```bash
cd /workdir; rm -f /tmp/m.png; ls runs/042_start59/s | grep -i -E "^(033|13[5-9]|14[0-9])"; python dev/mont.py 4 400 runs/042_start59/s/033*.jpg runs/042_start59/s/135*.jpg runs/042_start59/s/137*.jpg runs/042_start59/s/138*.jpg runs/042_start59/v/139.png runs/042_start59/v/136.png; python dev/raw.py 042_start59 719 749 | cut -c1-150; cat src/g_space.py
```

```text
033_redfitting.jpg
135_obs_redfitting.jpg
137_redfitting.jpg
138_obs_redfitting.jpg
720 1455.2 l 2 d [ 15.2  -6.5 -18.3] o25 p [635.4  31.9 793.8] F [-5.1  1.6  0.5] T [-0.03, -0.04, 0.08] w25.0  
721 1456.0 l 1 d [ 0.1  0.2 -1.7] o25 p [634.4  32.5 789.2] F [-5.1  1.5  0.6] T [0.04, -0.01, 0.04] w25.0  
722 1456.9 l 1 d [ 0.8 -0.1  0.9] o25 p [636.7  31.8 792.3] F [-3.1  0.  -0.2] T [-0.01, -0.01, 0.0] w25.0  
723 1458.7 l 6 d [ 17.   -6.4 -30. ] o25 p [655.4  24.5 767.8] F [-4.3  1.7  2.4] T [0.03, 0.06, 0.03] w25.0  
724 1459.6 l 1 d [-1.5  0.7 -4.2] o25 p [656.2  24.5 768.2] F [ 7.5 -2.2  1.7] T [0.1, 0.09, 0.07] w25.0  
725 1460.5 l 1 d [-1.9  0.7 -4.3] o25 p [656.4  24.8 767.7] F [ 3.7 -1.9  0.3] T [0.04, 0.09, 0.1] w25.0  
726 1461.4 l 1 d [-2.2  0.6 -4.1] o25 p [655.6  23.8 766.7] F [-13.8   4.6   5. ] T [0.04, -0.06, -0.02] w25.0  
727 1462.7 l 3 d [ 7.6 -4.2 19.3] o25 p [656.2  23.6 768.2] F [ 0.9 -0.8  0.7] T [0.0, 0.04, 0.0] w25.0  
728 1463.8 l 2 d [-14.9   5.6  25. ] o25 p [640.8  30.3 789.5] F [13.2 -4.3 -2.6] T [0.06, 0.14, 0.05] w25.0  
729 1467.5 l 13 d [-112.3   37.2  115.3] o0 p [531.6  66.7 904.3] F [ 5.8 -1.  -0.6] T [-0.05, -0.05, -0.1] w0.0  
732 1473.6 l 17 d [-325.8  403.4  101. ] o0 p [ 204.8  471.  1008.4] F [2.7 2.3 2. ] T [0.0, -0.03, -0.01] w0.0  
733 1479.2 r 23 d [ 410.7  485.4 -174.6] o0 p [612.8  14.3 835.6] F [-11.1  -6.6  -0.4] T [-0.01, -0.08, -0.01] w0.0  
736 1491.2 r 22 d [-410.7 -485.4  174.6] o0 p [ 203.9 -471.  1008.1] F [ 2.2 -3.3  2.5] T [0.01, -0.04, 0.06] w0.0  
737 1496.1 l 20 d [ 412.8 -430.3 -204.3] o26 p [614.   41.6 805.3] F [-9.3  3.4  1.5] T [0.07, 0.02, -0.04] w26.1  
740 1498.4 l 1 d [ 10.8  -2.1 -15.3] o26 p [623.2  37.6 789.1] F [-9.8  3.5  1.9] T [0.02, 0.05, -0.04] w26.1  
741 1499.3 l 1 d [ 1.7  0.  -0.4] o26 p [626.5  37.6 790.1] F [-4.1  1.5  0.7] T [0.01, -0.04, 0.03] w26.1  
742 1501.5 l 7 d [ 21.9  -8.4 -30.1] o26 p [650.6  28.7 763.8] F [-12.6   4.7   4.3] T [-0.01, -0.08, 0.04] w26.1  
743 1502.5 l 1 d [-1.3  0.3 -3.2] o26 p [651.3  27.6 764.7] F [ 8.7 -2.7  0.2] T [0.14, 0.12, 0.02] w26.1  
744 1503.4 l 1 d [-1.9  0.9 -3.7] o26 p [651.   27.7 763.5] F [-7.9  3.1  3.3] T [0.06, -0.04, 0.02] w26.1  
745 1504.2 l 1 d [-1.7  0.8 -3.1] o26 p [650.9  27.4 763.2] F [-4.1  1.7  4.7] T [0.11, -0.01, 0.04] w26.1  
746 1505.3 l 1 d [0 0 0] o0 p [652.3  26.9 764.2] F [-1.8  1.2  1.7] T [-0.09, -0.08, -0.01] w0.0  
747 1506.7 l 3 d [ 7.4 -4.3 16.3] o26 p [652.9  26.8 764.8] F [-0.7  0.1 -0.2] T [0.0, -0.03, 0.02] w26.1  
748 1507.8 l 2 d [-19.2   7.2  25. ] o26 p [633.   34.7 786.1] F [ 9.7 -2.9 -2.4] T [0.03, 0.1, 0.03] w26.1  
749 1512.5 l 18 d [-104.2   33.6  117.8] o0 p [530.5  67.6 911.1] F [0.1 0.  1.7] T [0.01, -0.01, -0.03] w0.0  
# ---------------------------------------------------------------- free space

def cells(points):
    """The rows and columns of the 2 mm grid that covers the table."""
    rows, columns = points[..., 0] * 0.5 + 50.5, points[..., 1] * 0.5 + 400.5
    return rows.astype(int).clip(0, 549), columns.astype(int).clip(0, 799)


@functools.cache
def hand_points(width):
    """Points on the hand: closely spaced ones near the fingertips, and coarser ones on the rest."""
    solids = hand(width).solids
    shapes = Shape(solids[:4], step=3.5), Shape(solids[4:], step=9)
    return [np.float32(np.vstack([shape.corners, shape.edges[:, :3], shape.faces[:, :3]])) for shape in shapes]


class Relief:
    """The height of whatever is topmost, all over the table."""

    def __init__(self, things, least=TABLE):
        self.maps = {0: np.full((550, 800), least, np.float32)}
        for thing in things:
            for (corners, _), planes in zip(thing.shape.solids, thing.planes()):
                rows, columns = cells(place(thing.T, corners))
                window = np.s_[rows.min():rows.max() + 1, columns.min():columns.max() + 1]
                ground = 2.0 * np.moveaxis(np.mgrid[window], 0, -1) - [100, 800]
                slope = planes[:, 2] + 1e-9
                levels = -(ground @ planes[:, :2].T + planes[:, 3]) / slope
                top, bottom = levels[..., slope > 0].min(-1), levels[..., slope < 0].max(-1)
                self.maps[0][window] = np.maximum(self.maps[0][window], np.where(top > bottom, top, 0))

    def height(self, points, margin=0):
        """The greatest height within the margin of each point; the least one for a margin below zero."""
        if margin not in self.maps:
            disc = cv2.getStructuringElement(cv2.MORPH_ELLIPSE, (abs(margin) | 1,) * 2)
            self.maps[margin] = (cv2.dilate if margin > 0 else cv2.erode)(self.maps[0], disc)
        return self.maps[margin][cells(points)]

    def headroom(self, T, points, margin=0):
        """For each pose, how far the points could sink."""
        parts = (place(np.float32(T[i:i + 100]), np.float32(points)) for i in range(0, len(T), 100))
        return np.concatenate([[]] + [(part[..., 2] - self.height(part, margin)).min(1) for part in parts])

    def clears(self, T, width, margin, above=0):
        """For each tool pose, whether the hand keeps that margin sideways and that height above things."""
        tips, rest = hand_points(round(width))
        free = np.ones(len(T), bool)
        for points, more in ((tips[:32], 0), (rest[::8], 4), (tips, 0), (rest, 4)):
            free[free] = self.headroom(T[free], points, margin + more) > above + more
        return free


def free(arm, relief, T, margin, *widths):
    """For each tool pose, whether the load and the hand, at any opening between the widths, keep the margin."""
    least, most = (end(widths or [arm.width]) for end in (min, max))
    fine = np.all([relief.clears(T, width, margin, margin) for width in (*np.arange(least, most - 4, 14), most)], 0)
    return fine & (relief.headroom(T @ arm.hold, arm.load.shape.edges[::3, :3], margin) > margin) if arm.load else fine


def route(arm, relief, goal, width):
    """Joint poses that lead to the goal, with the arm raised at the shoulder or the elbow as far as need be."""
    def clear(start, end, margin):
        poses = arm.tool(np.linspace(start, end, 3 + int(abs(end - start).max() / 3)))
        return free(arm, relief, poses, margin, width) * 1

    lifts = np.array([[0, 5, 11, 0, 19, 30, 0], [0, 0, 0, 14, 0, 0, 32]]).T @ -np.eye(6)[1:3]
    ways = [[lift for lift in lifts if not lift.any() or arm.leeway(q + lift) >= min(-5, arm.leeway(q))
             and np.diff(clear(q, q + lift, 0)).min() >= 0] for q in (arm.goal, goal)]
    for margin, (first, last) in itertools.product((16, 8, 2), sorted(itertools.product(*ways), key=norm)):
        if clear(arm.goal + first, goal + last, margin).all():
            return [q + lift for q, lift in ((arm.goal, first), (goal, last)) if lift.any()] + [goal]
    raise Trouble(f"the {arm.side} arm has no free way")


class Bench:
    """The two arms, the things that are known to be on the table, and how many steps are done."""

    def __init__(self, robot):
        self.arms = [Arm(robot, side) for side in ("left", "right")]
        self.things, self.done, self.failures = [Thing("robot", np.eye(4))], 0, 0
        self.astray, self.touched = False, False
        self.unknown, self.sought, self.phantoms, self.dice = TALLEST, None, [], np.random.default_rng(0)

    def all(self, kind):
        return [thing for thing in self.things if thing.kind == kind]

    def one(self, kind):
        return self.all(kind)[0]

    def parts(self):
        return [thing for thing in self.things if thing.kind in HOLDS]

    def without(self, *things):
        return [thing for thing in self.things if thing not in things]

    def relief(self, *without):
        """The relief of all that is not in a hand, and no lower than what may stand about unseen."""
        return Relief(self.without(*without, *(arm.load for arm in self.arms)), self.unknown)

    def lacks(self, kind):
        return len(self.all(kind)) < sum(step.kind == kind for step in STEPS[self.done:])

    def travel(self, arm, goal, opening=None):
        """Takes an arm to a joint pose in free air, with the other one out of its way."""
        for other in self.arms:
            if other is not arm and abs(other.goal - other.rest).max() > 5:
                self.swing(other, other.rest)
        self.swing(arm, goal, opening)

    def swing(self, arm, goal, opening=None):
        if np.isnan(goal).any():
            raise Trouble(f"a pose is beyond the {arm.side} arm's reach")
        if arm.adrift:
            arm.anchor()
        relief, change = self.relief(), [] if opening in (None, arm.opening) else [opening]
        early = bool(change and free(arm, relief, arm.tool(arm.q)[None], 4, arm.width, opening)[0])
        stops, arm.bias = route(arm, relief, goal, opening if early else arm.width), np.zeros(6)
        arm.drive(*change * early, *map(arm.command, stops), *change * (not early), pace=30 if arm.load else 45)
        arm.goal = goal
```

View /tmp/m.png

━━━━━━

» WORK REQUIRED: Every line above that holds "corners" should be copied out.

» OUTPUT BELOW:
    return [np.float32(np.vstack([shape.corners, shape.edges[:, :3], shape.faces[:, :3]])) for shape in shapes]
            for (corners, _), planes in zip(thing.shape.solids, thing.planes()):
                rows, columns = cells(place(thing.T, corners))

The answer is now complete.